MotherSpeak
Mike Vernusky’s new album “MotherSpeak” is a time-compression of the African bush-veld connecting South Africa and Botswana. Consisting of five unique sound worlds, the album takes the listener from being immersed in insects and wind, to swimming with underwater environments and entities, to exposing the intervention of the human hand in nature - finally
culminating into a live musical performance in the bush.
• All images and works composed & produced by Mike Vernusky.
• Special thanks to Vick Hallet (Melbourne, Australia) and William Mosima (Mmabolela, SA)

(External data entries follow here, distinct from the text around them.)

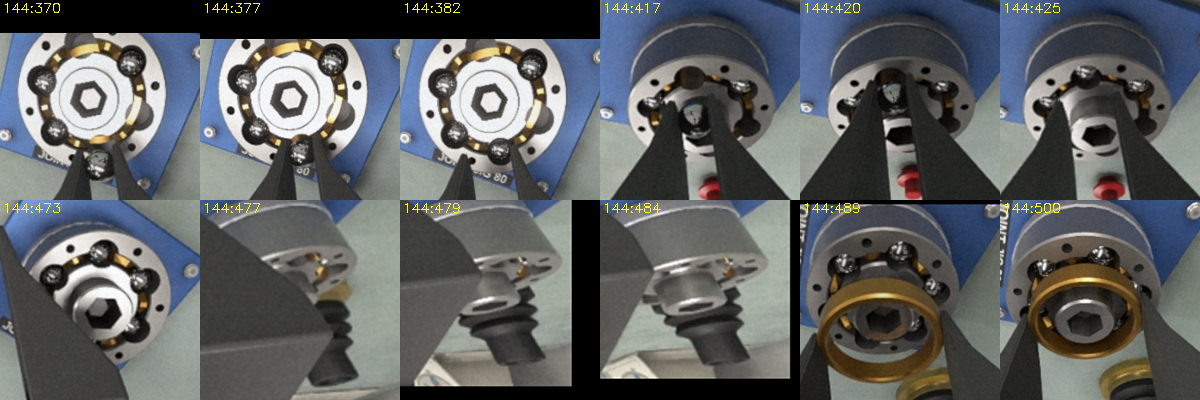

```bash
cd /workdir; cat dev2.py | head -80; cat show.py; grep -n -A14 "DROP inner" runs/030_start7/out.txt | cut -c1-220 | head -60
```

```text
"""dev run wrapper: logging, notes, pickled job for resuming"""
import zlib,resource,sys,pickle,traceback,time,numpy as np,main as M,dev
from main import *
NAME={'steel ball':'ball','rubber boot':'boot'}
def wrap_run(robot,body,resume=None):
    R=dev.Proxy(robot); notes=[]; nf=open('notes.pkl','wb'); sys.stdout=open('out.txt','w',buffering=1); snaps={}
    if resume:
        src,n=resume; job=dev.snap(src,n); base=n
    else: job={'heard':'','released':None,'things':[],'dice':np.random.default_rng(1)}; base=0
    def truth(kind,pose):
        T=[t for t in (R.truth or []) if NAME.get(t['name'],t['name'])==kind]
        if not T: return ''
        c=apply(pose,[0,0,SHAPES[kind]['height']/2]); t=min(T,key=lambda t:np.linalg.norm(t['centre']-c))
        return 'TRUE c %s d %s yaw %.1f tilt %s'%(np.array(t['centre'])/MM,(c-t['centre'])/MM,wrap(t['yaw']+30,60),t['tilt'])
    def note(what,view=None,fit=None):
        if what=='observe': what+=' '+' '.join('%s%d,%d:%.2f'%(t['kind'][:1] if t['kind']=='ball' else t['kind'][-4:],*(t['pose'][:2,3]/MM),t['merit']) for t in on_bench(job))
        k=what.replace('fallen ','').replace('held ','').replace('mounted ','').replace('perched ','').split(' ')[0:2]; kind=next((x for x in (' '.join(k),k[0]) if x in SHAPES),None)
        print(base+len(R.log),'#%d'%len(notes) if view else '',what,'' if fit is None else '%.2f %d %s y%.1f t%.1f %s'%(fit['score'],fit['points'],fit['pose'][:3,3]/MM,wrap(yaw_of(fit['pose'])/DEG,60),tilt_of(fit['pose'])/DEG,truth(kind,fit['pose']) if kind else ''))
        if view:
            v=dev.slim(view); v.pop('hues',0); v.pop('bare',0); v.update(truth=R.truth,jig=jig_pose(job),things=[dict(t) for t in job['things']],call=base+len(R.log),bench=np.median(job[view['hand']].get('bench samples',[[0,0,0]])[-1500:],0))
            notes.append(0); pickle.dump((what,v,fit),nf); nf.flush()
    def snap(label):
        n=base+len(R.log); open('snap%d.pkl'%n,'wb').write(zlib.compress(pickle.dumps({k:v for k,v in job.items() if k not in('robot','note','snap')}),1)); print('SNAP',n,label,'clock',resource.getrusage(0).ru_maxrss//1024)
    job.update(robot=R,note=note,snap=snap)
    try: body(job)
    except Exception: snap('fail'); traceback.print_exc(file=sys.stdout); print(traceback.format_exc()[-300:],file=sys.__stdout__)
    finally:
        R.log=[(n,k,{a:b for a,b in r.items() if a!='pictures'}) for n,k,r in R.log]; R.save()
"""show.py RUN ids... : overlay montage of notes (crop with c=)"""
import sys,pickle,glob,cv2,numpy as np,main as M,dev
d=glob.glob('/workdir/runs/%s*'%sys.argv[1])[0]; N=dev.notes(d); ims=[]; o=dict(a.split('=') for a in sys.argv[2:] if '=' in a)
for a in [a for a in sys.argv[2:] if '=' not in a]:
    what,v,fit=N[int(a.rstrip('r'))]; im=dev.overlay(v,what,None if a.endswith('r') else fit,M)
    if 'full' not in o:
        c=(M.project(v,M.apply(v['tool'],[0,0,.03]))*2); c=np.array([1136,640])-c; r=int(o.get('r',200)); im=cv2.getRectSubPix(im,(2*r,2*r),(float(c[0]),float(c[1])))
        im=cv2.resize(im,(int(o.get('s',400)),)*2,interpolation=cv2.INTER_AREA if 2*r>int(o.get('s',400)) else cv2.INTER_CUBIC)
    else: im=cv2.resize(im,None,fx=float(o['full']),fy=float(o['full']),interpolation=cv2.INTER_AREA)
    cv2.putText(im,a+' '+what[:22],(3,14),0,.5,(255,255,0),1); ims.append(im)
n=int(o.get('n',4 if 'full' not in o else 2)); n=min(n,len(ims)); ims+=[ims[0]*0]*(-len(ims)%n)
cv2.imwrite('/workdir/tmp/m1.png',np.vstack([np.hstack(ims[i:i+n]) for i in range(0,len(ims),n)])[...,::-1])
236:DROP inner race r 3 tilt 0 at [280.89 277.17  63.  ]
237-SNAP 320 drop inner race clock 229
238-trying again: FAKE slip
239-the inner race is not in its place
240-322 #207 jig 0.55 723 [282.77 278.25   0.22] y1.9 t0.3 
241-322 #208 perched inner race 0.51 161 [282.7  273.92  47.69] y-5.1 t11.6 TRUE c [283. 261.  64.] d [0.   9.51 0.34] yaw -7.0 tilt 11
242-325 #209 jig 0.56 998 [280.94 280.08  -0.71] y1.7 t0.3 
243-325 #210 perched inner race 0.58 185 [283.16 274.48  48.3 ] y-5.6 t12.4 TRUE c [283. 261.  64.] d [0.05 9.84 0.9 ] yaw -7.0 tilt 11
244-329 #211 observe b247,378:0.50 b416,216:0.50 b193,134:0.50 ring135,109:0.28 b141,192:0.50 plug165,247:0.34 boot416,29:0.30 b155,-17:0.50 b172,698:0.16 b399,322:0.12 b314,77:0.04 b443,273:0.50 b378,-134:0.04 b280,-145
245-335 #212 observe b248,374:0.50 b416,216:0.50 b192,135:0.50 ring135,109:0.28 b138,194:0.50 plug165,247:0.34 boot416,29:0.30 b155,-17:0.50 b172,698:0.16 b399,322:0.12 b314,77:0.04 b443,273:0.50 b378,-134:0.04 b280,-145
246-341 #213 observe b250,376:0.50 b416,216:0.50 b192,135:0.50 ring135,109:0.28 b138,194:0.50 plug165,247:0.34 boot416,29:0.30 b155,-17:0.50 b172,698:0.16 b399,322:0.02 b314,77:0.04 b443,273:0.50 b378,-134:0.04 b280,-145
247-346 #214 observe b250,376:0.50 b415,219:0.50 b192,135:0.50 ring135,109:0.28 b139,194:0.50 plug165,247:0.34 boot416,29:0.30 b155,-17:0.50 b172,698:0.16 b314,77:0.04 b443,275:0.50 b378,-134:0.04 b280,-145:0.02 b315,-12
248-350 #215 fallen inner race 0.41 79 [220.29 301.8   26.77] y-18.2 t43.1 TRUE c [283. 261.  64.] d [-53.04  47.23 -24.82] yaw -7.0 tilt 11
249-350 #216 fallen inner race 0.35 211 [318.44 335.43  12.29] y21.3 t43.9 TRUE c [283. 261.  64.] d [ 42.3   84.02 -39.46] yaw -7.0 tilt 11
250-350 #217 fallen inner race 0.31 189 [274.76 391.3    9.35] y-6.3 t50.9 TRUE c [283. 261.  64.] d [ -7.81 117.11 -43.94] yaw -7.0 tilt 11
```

• Additional engineering support courtesy of Steve Ashby (USA/IRL), Sara Retallick (Melbourne), and Nikki Sheth (UK).
Tracklisting:
- Vibrational Empire
- Of Leaf and Mud
- Eyes Aquatic
- Clipping The Wind Stave
- Unmistakable Plumage
Mike Vernusky
Austin-based composer Mike Vernusky writes music for concert, theatre, dance, and film, primarily using electronic sound and live performance. His works have been called ‘brash’ by the New York Times, ‘isolationist’ by The Wire, 'otherworldly' by New Music USA, and 'étonnante' by the French publication EtherReal.
Reviews
Chain D.L.K.Composer Mike Vernusky turns the ear into a microscope in MotherSpeak. Taking us through the African bush via electronics, field recordings, and a live performance in that very environment, the album bleeds like its listeners. “Vibrational Empire” sets the tone with insect-oriented signals, speaking not through words but through patterns of air and movement. Like the rice thrown across the ring before a sumo match begins, it delineates the space as sacred before its primal struggles begin. Only here, the contest isn’t between flesh but time. “Of Leaf And Mud” renders a crisper landscape of wind infused with whispers of human intervention before a chorus of frogs scrawls its messages across mental slate. “Eyes Aquatic” breathes underwater and measures depth in metaphysical terms. The only available method of communication respires beyond the threshold of lips and tongue, and relies instead on the music of something inherently physiological. “Clipping The Wind Stave” deepens this shape of water, funneling rain into the open mouth of a dying architecture, as if the very scaffolding of humanity were folding in on itself. All of which makes “Unmistakable Plumage” feel all the more alien, as a testimony avails us with its humanity. A man tells of his guidance, his upbringing, and his family as a way of unraveling the filament of local consciousness. This is the real linkage between South Africa and Botswana promised in the album’s press release, rendered not by cartography but by the memories of those whose feet have compacted the soil. Backgrounding this narrative—indeed, telling a story all its own—are the sounds Vernusky has collected. Sounds that others might gloss over or ignore outright, expendable in their lack of meaning, yet which in this context are more lucid than ever. They seem to say: All of creation is an indivisible mixture of semiotic impulses rotting like neglected machines until all that’s left is the soul.
These sonic films live somewhere at the center of our listening. One can almost sense them running down the spine in search of entry, for they are a nervous system unto themselves, activating limbs and sensations of which the earth is only a single organ.